BaggyCheeks · 25/08/2016 09:30

Doin I don't agree, I think that by saying what they have, his parents are trying to make him choose. And it's horribly unfair. Children of divorced parents (generally, and in my experience) have enough to contend with because of their parents' decisions, why does that have to extend to their wedding day?

DoinItFine · 25/08/2016 09:31

There is no neutral "not involved" position here.

Particularly not after the father's successful attempt to force his son's hand against his ex.

You have to pick - the woman who carried, birthed, and raised you, or the man who walked out on her and a very young child to have some sex.

You can pretend asking your mother to be miserable for your wedding day, so that you can llay happy families with the couple who destroyed yours, is not taking sides.

But it is taking the side of the people who betrayed her and caused her enormous pain.

It is treating your mother not as a person, but as a prop.

"Just show up to my wedding, paint on a happy face, and act the part. I don't give a fuck if my wedding day is the worst day of your life as long as I am happy."

Didiusfalco · 25/08/2016 09:32

At what point does Fil's wife stop being the other woman

Umm, never - actions have consequences and not everything has an expiry date.
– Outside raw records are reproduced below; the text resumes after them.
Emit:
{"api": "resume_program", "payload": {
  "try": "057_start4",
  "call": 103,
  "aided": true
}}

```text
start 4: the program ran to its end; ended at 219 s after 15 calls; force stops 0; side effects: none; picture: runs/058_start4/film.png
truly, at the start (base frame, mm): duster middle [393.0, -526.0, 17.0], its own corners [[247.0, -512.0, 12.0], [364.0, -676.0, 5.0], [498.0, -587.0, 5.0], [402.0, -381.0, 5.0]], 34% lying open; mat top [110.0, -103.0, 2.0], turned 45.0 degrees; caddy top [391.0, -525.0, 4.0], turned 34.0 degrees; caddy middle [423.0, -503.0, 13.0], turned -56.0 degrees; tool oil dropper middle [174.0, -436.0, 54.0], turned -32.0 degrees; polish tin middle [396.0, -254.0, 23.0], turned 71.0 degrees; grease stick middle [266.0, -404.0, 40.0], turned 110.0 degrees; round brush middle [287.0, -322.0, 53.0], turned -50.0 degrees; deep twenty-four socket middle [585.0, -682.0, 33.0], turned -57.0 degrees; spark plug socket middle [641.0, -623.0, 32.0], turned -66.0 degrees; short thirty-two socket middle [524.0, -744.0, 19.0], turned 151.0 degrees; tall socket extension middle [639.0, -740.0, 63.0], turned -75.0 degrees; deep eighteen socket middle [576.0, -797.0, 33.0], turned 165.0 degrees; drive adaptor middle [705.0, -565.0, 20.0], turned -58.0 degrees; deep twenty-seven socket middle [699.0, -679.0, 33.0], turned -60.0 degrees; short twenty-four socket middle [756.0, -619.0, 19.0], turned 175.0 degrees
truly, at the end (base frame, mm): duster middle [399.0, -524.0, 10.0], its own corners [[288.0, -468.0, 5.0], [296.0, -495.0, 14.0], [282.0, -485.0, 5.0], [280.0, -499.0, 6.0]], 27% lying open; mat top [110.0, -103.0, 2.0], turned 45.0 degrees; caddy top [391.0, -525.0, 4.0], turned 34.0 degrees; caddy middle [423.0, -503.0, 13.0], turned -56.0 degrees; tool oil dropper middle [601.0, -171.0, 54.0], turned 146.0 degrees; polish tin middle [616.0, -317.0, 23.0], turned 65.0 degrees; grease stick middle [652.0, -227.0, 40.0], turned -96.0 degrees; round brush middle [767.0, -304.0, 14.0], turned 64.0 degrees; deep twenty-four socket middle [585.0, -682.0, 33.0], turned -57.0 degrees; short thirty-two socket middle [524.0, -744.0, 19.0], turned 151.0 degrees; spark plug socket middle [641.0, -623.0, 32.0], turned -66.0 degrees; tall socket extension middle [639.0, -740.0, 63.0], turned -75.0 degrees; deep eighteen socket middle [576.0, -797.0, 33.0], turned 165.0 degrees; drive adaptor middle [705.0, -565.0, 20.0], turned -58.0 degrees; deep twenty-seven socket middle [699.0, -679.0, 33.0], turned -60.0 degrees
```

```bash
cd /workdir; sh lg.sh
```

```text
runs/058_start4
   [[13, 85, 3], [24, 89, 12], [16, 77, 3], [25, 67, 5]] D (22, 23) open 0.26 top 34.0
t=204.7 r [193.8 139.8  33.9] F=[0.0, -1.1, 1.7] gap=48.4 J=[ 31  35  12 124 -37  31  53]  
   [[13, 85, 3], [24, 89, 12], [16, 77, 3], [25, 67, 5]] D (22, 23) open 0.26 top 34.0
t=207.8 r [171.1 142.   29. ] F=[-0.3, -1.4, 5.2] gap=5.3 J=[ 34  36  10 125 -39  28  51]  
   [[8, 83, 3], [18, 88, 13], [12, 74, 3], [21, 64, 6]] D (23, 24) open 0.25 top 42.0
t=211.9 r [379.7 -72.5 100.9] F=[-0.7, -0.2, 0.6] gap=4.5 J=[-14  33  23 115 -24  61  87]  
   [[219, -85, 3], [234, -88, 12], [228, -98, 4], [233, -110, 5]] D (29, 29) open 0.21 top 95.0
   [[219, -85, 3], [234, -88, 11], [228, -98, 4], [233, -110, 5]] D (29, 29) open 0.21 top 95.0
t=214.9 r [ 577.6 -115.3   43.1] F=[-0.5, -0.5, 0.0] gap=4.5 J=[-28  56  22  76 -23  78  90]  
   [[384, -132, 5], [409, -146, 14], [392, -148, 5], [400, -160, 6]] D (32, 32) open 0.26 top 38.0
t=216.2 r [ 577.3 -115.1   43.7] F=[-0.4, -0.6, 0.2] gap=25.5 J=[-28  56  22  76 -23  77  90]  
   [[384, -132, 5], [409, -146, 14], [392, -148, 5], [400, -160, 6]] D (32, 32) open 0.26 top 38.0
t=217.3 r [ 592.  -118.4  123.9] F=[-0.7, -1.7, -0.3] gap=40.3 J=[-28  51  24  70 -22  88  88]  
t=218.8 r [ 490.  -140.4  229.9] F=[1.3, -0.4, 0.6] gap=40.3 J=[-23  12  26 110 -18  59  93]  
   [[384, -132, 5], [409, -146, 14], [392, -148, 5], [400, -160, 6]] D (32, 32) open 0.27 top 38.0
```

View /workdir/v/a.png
legoqueen · 25/08/2016 09:33

FIL's wife should not attend, MIL needs to be there. Time doesn't erase the hurt, & FIL is being (deliberately?) insensitive in insisting OW attends.

HyacinthFuckit · 25/08/2016 09:34

Indeed doin. I think people are kidding themselves if they pretend there could be, and also that's a big part of why OPs DH feels so conflicted: because he understands that. The stuff about 'I won't be choosing' all sounds well and good, and it would make life much easier if it were possible not to make a choice, but it seems everyone involved here understands that's not the case.